What AI looks like internally
The mission of OpenAI and many other researchers is to develop Artificial General Intelligence (AGI). Definitions vary, but AGI usually means something like being able to do any intelligence task as well as humans. Individual research teams are working to make AI medical diagnosticians, scientific researchers, therapists, and any other professional you can think of.
This isn’t a new objective, but the approach used recently is new. Researchers used to take a narrow task, collect examples of that task, and train a custom AI to do only that task. Big Blue that defeated Kasparov at chess, the Facebook relevance feed, Google Translate, and any other AI prior to 2021 was developed specifically for that individual task. I’ve worked on many of these narrow AI features. This is being replaced by training one AI that can do most things.
Ever since GPT-3 was shown to be instructable – can be given a task through sending it a chat message – a different approach has taken over. Most AI research now is about training single models that are more and more capable at every task. The same GPT-4 model can now be a diagnostician, researcher, therapist, and more. We no longer need to train individual AI models for individual tasks; a single Large Language Model (LLM) seems to be able to do nearly any of them.

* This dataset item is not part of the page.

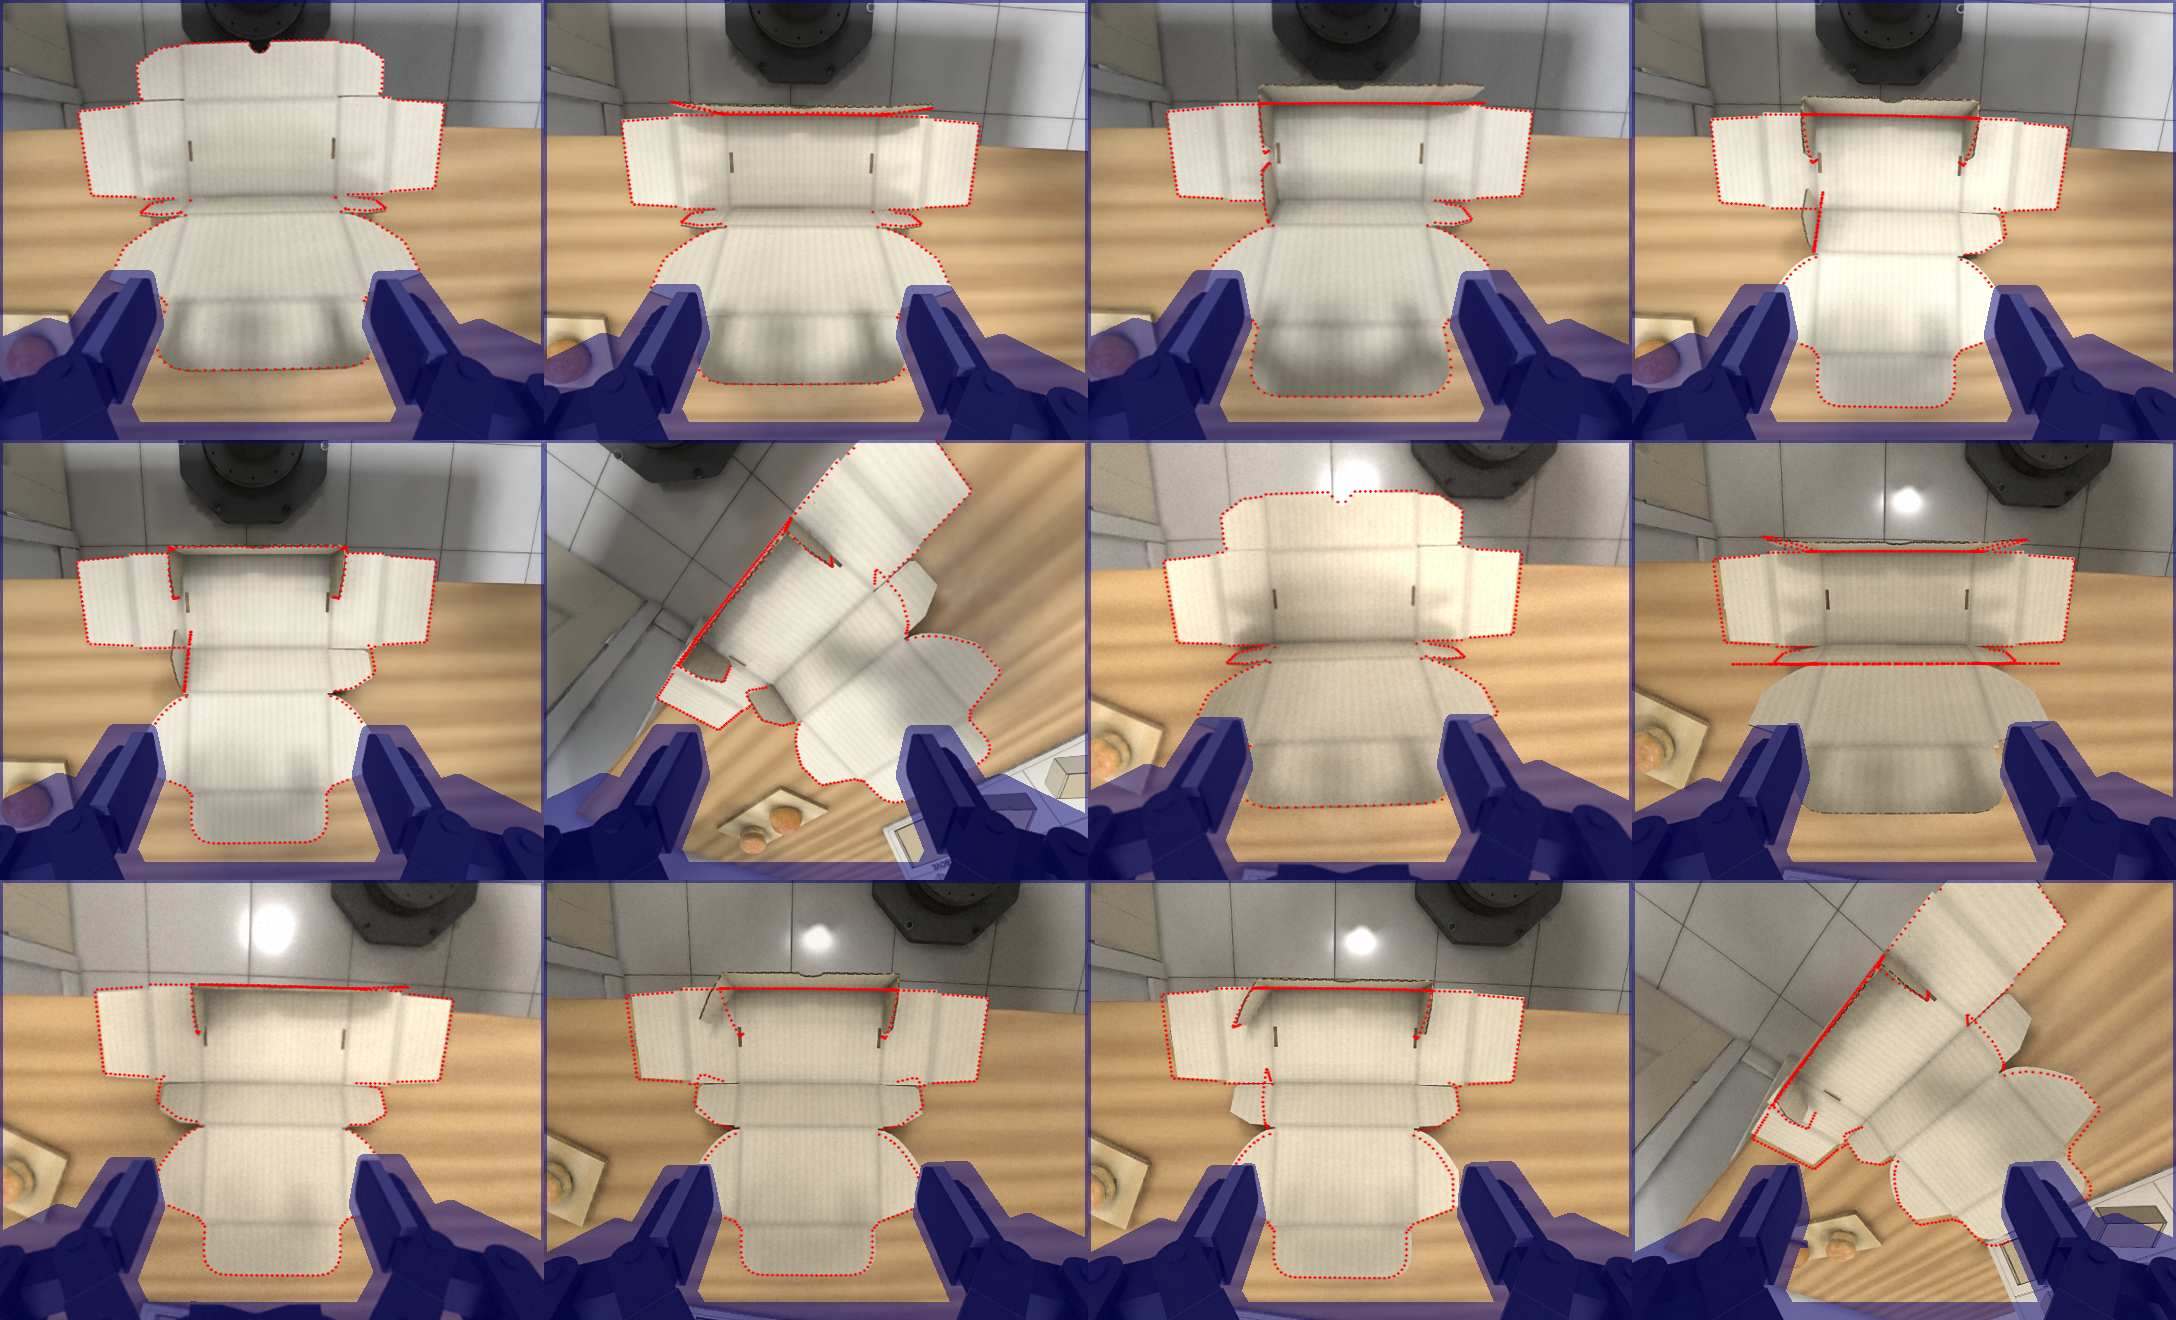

An LLM consists of the Transformers algorithm and a matrix of numbers. The basic Transformers inference algorithm can be implemented in just 50 lines of code. Meanwhile, the matrix consists of 1 trillion or more numbers. Somewhere in those trillion numbers is a diagnosis for your medical symptoms and advice on being happier. I believe it also contains new scientific breakthroughs.
New Knowledge?
I argue that the matrix of numbers can create new knowledge, even though it was created from existing human knowledge. This is because no one person knows everything, much of science is recombining existing work, and it turns out these AIs can reason.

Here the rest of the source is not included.